Но взрослыми мы не были. Половая жизнь по-прежнему протекала в подпольном и усеченном виде, с вечной угрозой залететь. Иметь секс до замужества не полагалось. Парни демонстрировали свою эротическую псевдоосведомленность сальными шуточками, но только и умели, что кончать туда, куда по мере бдительности пускали их партнерши. Оставаться девственницей было рискованно, половая жизнь оставалась малоизученным вопросом, который девчонки часами обсуждали в комнатах университетского общежития, куда ни один парень не допускался. Девочки искали информацию в книгах, читали «Отчеты Кинси», чтобы убедить себя, что имеют право на удовольствие. Они унаследовали от матерей веру в то, что секс — занятие постыдное. По-прежнему сохранялись мужская и женская лексика, девочки никогда не говорили «кончать» или «член», вообще ничего подобного, старались вообще никак не называть половые органы — разве что особым голосом, приглушенно — «влагалище», «пенис». Самые смелые решались на тайный визит в консультацию по планированию семьи — подпольную организацию, где им выписывали каучуковую мембрану, которую еще надо было уметь вставить.

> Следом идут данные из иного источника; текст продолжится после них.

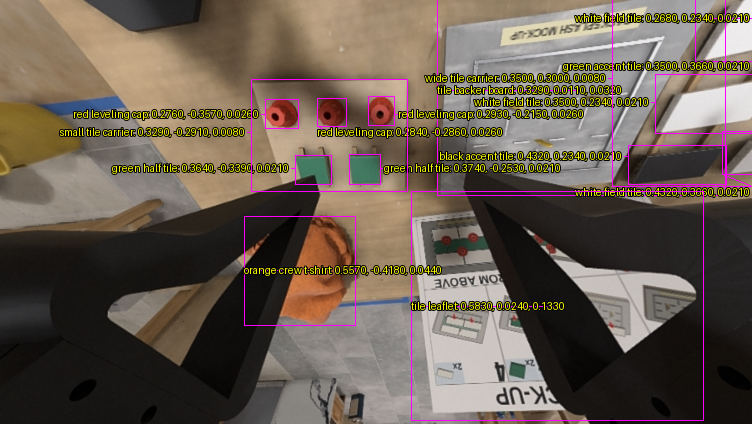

Они не подозревали, что парни, сидевшие на скамьях университетских амфитеатров бок о бок с ними, на самом деле панически боялись их тела. И односложно отвечали на самые невинные вопросы девочек не от презрения, а от страха осложнений, подвоха со стороны их коварного чрева, так что, поразмыслив, предпочитали не связываться с девчонками и на ночь обходиться подручными средствами.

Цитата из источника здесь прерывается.